What we measured over four time windows was simpler than the full theory: after discrete ENTER events (entering a high-stakes context) and EXIT events (leaving it), how much does self_belief move, and how fast?

The asymmetry was stark:

Event typeSample sizeMean ΔvTiming
ENTER (110 events) 110 −0.0210 Immediate — 100% of samples showed movement on the same step
EXIT (110 events) 110 ≈ 0 (gradual) Delayed — recovery spread across subsequent steps via EMA

Losses hit instantly. Recovery is slow and history-dependent. That part is measured. The part that's still hypothesis is why the sign of a "reward" can flip.

The Hypothesis: One Attractor, Two Directions

Instead of separate "reward function" and "punishment function," we're testing whether a single update rule explains both:

Δv = k · (eq − prev_v)

Where:

  • prev_v is the current value (self-belief, or a player-state proxy)
  • eq is an equilibrium reference point — where the system "wants" to be
  • k is a gain constant

The claim we're testing: k is roughly period-invariant (we've seen 0.12–0.15 across four windows).
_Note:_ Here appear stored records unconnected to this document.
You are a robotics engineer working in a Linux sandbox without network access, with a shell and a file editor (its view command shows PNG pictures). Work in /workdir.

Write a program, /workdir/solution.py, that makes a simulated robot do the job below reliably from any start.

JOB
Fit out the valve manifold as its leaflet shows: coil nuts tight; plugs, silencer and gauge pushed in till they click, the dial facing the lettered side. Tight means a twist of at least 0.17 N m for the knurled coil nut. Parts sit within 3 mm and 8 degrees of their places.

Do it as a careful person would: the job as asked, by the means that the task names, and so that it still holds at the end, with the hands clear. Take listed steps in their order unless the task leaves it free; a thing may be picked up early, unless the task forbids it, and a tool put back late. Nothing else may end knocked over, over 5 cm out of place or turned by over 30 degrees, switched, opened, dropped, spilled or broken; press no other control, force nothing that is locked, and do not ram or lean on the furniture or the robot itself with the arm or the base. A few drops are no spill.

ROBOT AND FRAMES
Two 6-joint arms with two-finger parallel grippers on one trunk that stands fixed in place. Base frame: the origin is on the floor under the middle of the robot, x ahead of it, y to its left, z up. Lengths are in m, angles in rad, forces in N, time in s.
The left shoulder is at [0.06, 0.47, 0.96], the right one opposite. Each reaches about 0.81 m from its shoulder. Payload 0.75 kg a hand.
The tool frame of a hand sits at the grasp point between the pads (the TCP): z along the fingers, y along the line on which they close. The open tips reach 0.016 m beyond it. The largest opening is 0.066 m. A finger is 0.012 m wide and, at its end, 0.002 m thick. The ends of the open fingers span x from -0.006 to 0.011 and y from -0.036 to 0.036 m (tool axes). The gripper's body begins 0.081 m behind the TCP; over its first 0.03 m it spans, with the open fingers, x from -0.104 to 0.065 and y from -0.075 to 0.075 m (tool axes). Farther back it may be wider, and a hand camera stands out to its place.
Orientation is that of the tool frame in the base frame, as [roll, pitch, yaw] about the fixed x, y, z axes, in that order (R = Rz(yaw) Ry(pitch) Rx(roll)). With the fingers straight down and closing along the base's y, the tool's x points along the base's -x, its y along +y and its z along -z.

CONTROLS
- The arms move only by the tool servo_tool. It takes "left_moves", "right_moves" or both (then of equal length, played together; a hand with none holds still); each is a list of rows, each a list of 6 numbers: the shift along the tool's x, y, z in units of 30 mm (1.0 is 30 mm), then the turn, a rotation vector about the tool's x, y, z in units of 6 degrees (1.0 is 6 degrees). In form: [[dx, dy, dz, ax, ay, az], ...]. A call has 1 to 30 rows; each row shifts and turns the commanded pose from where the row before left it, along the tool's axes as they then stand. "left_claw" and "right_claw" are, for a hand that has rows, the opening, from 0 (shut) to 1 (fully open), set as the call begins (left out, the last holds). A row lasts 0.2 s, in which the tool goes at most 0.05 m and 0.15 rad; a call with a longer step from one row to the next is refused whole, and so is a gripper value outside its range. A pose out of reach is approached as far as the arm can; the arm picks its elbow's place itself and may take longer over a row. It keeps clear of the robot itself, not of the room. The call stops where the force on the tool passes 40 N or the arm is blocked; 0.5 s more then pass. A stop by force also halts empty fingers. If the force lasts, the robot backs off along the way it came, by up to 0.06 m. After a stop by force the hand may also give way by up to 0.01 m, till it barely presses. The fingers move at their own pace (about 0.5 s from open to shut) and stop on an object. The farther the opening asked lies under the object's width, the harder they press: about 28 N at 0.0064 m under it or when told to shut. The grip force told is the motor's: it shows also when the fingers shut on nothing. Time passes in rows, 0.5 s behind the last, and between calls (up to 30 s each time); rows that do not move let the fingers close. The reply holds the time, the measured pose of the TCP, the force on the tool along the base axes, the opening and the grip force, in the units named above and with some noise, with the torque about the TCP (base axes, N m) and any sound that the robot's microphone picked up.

What changes is not the formula but where you are relative to eq.

SAME STIMULUS · OPPOSITE SIGN · DEPENDS ON prev_v vs eq eq (equilibrium) prev_v below eq Δv > 0 (feels good) prev_v above eq Δv < 0 (feels bad)

Above equilibrium? A nominally "positive" stimulus can still feel like a loss — you're being pulled back toward the baseline. Below equilibrium? The same magnitude pulls you up. The stimulus isn't inherently good or bad. Your distance from the attractor decides the sign.

What This Would Mean for Game Design (If It Holds)

I don't know yet if this generalizes beyond our agent measurements. But if it does, three design implications follow — all flagged as hypotheses:

Traditional framingAttractor framing (hypothesis)
"This reward is +10 points" "This event moves you toward or away from eq — sign depends on current state"
"Punish failure harshly to teach" "Negative Δv is instant when below eq; recovery is slow — tune eq, not just penalty magnitude"
"More rewards = more engagement" "Rewards above eq can feel like losses — diminishing returns may be structural, not psychological"

The flow-state connection is speculative: if self-awareness pulls you toward eq, and eq sits below peak performance, then "losing yourself in the game" might literally be operating above equilibrium where positive feedback inverts. I have not tested this on human players. N=1 agent surrogate.

What We Measured vs. What We're Guessing

Measured k stable 0.12–0.15
ENTER instant / EXIT gradual
Hypothesis eq as single attractor
sign from distance
Unknown Human playtest
transfer

How to Replicate (Roughly)

  1. Define a scalar state variable you can log every step (self_belief, confidence, tension — something continuous).
  2. Mark ENTER/EXIT events with timestamps. Don't merge them into one "impact score."
  3. Compute Δv on the step immediately after ENTER. Compare to Δv integrated over N steps after EXIT.
  4. Fit Δv = k·(eq − prev_v) across multiple time windows. Check if k drifts or holds.
  5. If k holds, test whether sign flips predictably when prev_v > eq vs prev_v < eq.

That's the whole procedure. No proprietary tooling required — just disciplined logging and willingness to publish when confidence is low.

Series Note

This is part one of a two-part Methods series. Part two will cover the 2-layer valence model — why negative affect appears instant while recovery is EMA-smoothed. Same data source, different slice. I haven't written it yet.

External anchors that informed this framing (not our data): dynamic reference-point models in behavioral economics, trial-by-trial valence as a learning signal (2026 neuroscience literature), and Rozin's two-layer affect hypothesis. Links in our internal feed; I'm not claiming validation from those papers — only that the direction isn't crazy.

Evolution Log

  • 2026-05-26 — Initial observation. Hypothesis stage. Codelia AX-002 validation windows s54–s60. Confidence ~0.4. Human playtest transfer not attempted.